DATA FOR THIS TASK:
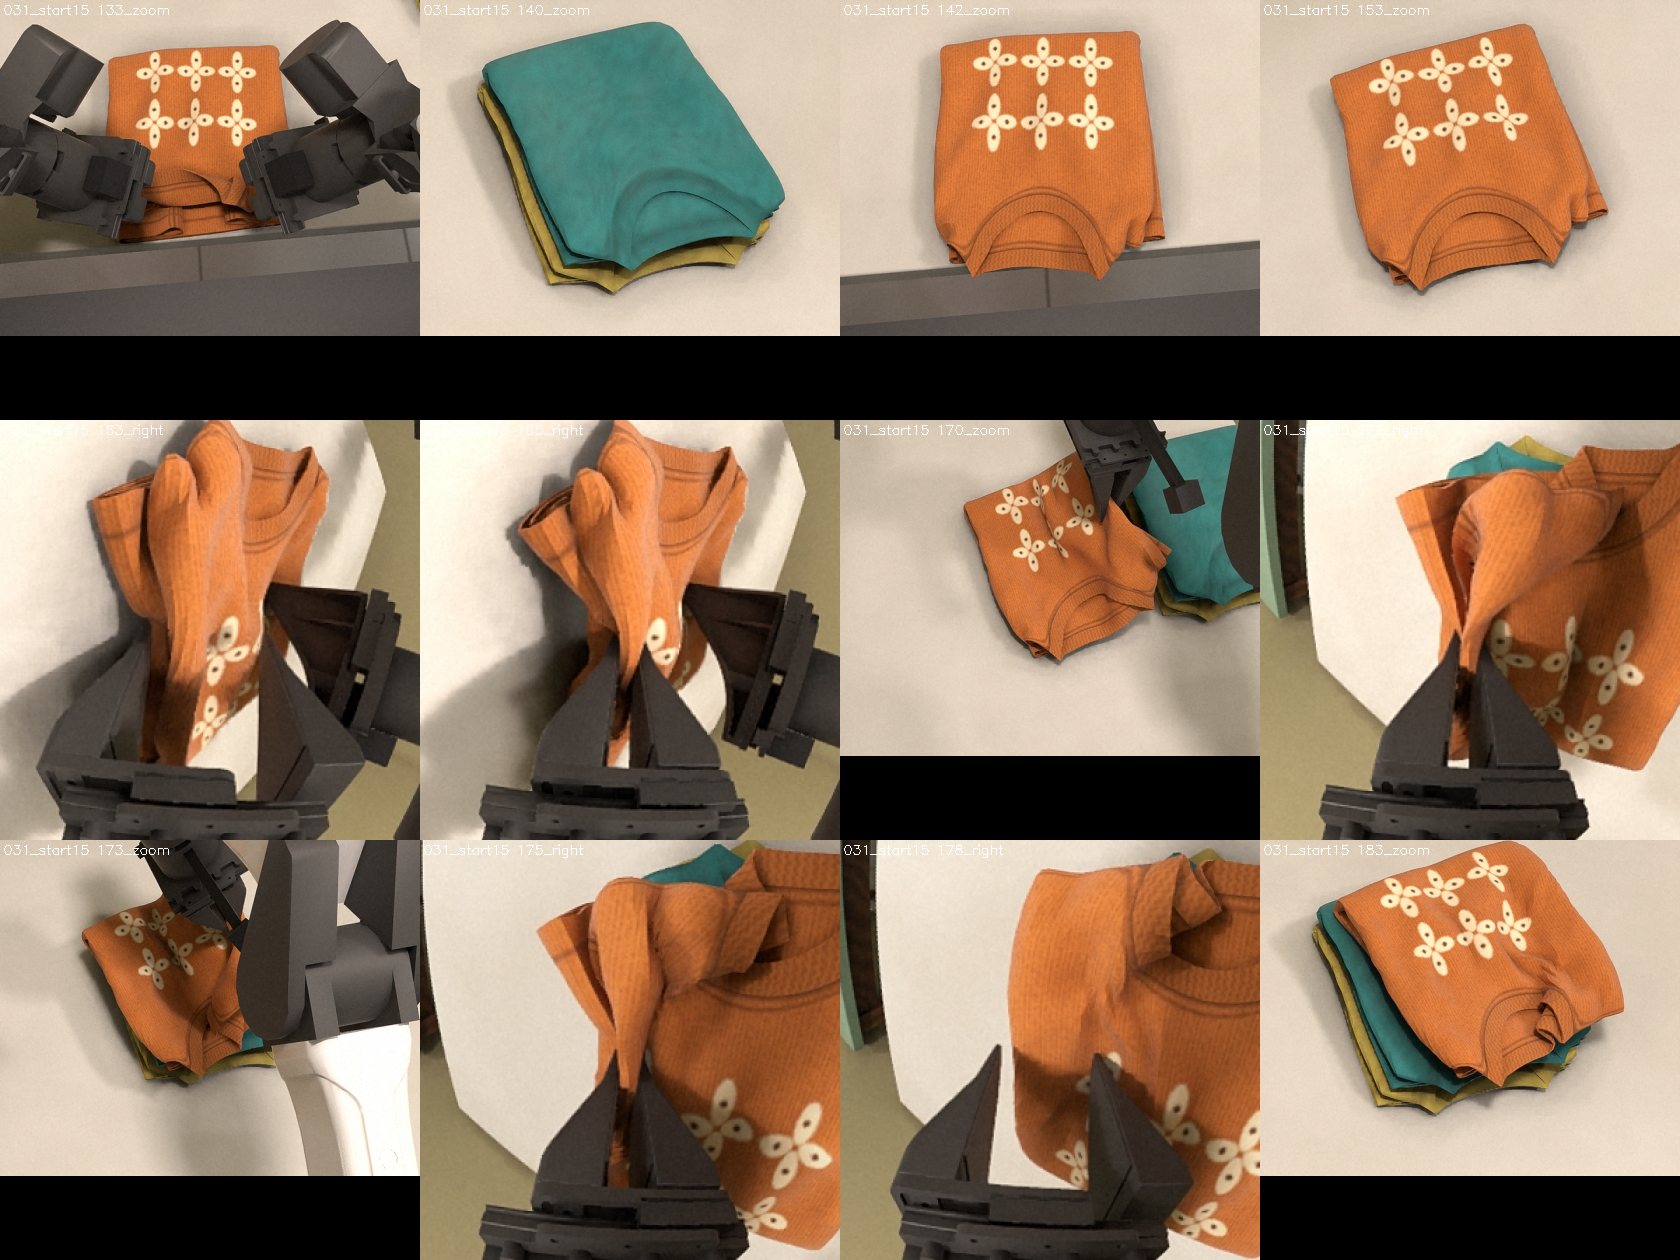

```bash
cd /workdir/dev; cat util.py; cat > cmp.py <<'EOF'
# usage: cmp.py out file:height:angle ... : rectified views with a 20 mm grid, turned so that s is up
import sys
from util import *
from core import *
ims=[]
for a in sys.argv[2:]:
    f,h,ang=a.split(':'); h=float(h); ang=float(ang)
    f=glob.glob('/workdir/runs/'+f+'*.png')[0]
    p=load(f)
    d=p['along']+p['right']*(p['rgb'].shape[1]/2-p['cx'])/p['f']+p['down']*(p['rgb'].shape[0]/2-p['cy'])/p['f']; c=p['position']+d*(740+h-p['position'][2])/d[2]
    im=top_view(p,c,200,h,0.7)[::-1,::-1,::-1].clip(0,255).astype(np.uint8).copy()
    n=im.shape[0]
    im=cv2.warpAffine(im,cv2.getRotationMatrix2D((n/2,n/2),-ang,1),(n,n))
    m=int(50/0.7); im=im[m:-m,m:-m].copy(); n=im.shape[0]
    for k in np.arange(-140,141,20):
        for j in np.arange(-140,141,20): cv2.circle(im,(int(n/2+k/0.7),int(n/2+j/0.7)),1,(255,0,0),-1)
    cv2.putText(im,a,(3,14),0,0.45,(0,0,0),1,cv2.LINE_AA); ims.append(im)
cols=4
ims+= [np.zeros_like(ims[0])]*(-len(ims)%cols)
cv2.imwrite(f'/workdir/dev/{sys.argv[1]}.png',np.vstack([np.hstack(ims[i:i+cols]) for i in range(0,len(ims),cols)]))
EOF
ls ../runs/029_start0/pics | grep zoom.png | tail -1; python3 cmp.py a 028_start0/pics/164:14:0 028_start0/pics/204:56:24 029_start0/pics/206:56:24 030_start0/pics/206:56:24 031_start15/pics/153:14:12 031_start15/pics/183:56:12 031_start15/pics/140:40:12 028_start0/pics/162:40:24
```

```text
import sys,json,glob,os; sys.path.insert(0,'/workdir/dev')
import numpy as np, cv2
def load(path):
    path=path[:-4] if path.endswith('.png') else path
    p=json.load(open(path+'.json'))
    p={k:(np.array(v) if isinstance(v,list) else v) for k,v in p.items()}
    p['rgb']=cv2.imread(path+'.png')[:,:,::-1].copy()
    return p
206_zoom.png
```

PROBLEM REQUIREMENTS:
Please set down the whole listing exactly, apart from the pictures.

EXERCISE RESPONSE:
```bash
cd /workdir/dev; cat util.py; cat > cmp.py <<'EOF'
# usage: cmp.py out file:height:angle ... : rectified views with a 20 mm grid, turned so that s is up
import sys
from util import *
from core import *
ims=[]
for a in sys.argv[2:]:
    f,h,ang=a.split(':'); h=float(h); ang=float(ang)
    f=glob.glob('/workdir/runs/'+f+'*.png')[0]
    p=load(f)
    d=p['along']+p['right']*(p['rgb'].shape[1]/2-p['cx'])/p['f']+p['down']*(p['rgb'].shape[0]/2-p['cy'])/p['f']; c=p['position']+d*(740+h-p['position'][2])/d[2]
    im=top_view(p,c,200,h,0.7)[::-1,::-1,::-1].clip(0,255).astype(np.uint8).copy()
    n=im.shape[0]
    im=cv2.warpAffine(im,cv2.getRotationMatrix2D((n/2,n/2),-ang,1),(n,n))
    m=int(50/0.7); im=im[m:-m,m:-m].copy(); n=im.shape[0]
    for k in np.arange(-140,141,20):
        for j in np.arange(-140,141,20): cv2.circle(im,(int(n/2+k/0.7),int(n/2+j/0.7)),1,(255,0,0),-1)
    cv2.putText(im,a,(3,14),0,0.45,(0,0,0),1,cv2.LINE_AA); ims.append(im)
cols=4
ims+= [np.zeros_like(ims[0])]*(-len(ims)%cols)
cv2.imwrite(f'/workdir/dev/{sys.argv[1]}.png',np.vstack([np.hstack(ims[i:i+cols]) for i in range(0,len(ims),cols)]))
EOF
ls ../runs/029_start0/pics | grep zoom.png | tail -1; python3 cmp.py a 028_start0/pics/164:14:0 028_start0/pics/204:56:24 029_start0/pics/206:56:24 030_start0/pics/206:56:24 031_start15/pics/153:14:12 031_start15/pics/183:56:12 031_start15/pics/140:40:12 028_start0/pics/162:40:24
```

```text
import sys,json,glob,os; sys.path.insert(0,'/workdir/dev')
import numpy as np, cv2
def load(path):
    path=path[:-4] if path.endswith('.png') else path
    p=json.load(open(path+'.json'))
    p={k:(np.array(v) if isinstance(v,list) else v) for k,v in p.items()}
    p['rgb']=cv2.imread(path+'.png')[:,:,::-1].copy()
    return p
206_zoom.png
```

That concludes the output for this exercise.